Одиночное плавание | страница 46
Нижняя - килевая - «бульба» всегда скрыта под водой, увидеть её можно разве что в доке, и уж если она обнажается, то океан и в самом деле разыгрался не на шутку.
Лю… Как славно думается о ней в визжащем грохоте свирепого железа, плеске волн, гудении агрегатов. Я позволяю себе вспоминать её лишь в награду за какое-нибудь удачно выполненное дело. Размечтаешься - начнет все из рук валиться…
Почему-то все, что делает красивая женщина, преисполнено глубокого, тайного смысла - расставляет ли она чашки на столе, разглядывает ли себя в зеркале или зажигает свечу. Видеть и слышать её. Пусть даже она говорит не с тобой, а с кем-то. Видеть и слышать. И больше ничего не надо. Все так просто! И так невозможно! И даже не потому, что я здесь, во втором отсеке, в море, а она там - на берегу, в Северодаре… Я для нее один из многих знакомых, в такой же неотличимой чёрной тужурке, с казенным галстуком, прихваченным уставной латунной заколкой…
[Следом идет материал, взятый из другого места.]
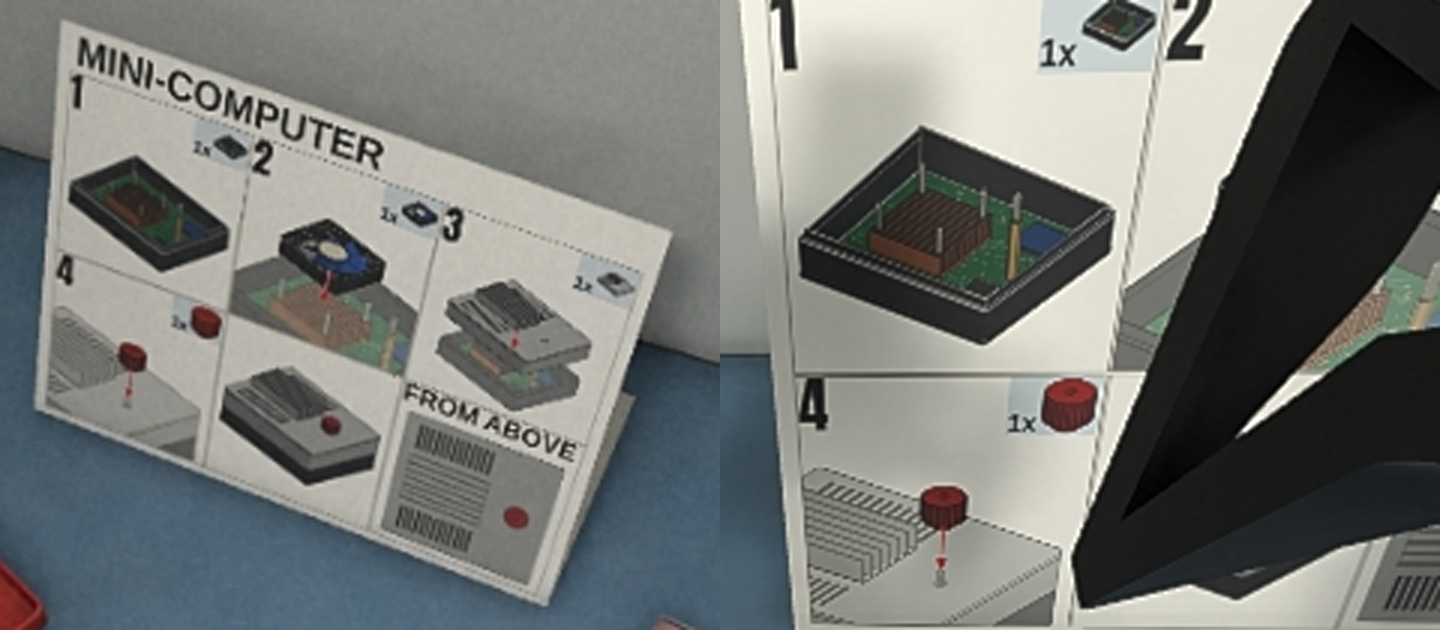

Стучусь в каюту к командиру за разрешением стоять на мостике. Абатуров с трудом разлепляет красные от морской соли и застарелой бессонницы веки, улыбается, морщась от боли в растрескавшихся губах:
- Правильно, Сергеич. Место комиссара - там, где труднее. - Нажимает клавишу в изголовье: - Центральный, запишите в журнал: дублером вахтенного офицера заступил капитан-лейтенант Башилов.
- Есть!
- Привяжитесь там, а то смоет!
Стоять верхнюю вахту - черед Феди-помощника и боцмана мичмана Белохатко.
Свитер под кителем, ватные брюки, меховая канадка с капюшоном. Чтобы втиснуться в резиновый комбинезон, нужна ещё чья-то помощь. В тесноте боевой рубки я помогаю боцману, а боцман - мне. Лодка кренится, и мы то валимся друг на друга, то скачем на одной ноге - другая застряла в резиновой штанине. Должно быть, со стороны смешно, но со стороны смотреть некому.
Раздобревшие в плечах, еле протискиваемся в узкую шахту. Помощник отжимает тяжеленный кругляк верхнего рубочного люка и первым выбирается в ревущую темень, наполненную брызгами, воем ветра и водяным грохотом. Увесистый заплеск обдаёт нас с боцманом и проливается в шахту ледяным душем. Белохатко - он вылезает последним - опускает литую крышку размером с вагонное колесо, задраивает её наглухо поворотом штурвальчика, и мы поспешно лезем ещё выше - на мостик, открывающий нас по грудь встречному ветру. Глаза быстро привыкают к темноте, слегка развеянной светом звёзд и молодой луны.
Куда ни глянь - всюду всхолмленный океан. Нос то вздымается выше горизонта, то зарывается в воду по подножию рубки. Лодка в пене, как загнанная кобылица. Сквозь пену прорывается холодное зеленоватое свечение. Фосфоресценция вспыхивает, гаснет и снова загорается, будто из-под воды кто-то сигналит.